Starting to zone out? Go with it. Think of senior quarterback Jack Trudeau, who completed at least 60% of his passes in every game last year and is poised to break all of Tony Eason's career records. Think of all-conference kicker Chris White, the coach's son, returning to improve his 24-of-28 field goal performance of last season. Think of the 17 first-stringers you have coming back. Think of the great coach himself, Mike (Old Blue Eyes) White, the dashing Californian who has led Illinois to four straight winning seasons, each of which has included at least seven victories.

Soothing, huh? Are you ready to kick some Hawkeyes' teeth in yet? Wait...the beeps are speeding up. No, no! You're remembering that this is the second year of your two-year NCAA probation for recruiting violations. Sure, you couldn't go to a bowl game last season. But if you win the conference this year, you can return to the Rose Bowl and get back on television.

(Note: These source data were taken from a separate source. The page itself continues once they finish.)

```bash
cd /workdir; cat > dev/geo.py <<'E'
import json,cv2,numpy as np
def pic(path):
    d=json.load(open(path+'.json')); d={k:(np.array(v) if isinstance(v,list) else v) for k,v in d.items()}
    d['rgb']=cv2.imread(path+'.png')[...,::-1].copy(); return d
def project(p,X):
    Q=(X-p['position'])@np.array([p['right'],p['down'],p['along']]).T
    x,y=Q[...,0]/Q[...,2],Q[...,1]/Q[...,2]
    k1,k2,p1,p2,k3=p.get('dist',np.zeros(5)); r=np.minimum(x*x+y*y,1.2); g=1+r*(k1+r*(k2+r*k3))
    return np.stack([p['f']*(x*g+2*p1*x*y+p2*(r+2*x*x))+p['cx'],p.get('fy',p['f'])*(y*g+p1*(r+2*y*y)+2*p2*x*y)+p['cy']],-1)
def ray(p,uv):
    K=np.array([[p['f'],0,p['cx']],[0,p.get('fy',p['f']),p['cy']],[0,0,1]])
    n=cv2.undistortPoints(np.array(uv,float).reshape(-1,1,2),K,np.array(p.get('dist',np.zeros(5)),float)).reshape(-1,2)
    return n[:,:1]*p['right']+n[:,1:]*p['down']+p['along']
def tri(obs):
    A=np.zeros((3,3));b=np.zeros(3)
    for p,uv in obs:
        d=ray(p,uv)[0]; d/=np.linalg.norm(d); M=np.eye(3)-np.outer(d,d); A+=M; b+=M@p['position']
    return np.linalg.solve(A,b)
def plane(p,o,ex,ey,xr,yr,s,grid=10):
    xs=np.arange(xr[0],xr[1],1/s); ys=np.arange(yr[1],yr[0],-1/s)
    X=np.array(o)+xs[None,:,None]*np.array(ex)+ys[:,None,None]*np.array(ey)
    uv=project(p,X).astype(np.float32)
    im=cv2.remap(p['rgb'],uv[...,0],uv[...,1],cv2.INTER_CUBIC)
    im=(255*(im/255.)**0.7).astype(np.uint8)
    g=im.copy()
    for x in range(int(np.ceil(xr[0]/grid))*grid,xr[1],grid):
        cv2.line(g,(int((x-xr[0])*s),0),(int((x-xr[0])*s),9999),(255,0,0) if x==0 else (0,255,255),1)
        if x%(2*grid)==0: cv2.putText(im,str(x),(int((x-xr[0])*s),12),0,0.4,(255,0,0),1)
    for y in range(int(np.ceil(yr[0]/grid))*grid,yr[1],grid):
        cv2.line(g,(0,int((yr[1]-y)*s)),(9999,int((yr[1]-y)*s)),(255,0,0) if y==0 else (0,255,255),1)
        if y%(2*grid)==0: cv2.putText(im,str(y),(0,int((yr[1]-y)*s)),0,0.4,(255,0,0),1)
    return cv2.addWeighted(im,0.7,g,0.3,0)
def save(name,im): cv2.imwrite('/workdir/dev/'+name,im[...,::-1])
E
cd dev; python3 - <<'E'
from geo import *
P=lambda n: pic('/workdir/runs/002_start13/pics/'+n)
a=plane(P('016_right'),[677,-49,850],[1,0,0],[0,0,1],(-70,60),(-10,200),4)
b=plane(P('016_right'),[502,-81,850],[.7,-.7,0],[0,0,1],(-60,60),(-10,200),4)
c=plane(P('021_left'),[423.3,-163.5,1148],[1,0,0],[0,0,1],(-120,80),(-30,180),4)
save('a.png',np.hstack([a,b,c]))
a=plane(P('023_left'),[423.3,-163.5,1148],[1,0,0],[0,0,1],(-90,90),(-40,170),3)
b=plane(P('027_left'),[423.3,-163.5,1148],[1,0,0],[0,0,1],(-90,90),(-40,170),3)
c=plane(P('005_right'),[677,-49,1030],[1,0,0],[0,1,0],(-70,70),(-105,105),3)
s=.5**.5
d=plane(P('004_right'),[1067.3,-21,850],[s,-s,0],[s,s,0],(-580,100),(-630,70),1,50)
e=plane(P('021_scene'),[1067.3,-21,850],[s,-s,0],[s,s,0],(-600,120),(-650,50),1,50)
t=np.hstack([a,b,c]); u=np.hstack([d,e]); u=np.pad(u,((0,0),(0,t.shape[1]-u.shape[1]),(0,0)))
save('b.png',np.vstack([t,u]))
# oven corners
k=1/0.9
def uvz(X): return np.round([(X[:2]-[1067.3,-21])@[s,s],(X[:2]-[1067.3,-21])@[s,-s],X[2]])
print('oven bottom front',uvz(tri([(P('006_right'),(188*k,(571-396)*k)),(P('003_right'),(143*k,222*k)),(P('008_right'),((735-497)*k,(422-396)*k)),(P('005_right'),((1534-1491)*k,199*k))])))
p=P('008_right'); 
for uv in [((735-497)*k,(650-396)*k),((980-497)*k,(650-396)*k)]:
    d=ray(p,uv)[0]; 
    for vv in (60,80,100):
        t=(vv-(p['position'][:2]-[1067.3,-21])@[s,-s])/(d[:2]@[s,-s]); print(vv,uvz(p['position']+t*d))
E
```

Stop! You're making the beeper go haywire! Forget the 45-9 pounding you took from underdog UCLA in the '84 Rose Bowl. O.K., Smith, your shrink, had you thinking the game was in the bag. However, a lot of you guys were sophomores then. And forget that damned pink locker room in Iowa City, will you! Smith will get your minds right before you play the Hawkeyes. Already his therapy has improved the team's fourth-quarter scoring and third-down conversion rate. In fact, he has spent more than 1,400 hours with you guys in the last two years, calming you, soothing you, even whipping you into a frenzy, if that's what you needed. "Ours is a long-term, regular program," Smith says. "It includes relaxation, imagery, self-confidence training, goal-setting training and interpersonal skills. Hopefully, the person with the most sophisticated training will dominate on the field."

Look, it's just a coincidence that you meditate on the color light blue—which happens to be UCLA's color. Really. You guys could win it all this year just on physical talent. And except for games against Southern Cal and Nebraska, only one game should get you totally whacked out—the one against nemesis Iowa, in Iowa City. You played the Hawkeyes there last year, and they whipped you 21-16. Your locker room had been painted pink, a weak, non-arousing color. "I couldn't believe it," says Smith. "Maybe it was the only color they had. But I doubt it."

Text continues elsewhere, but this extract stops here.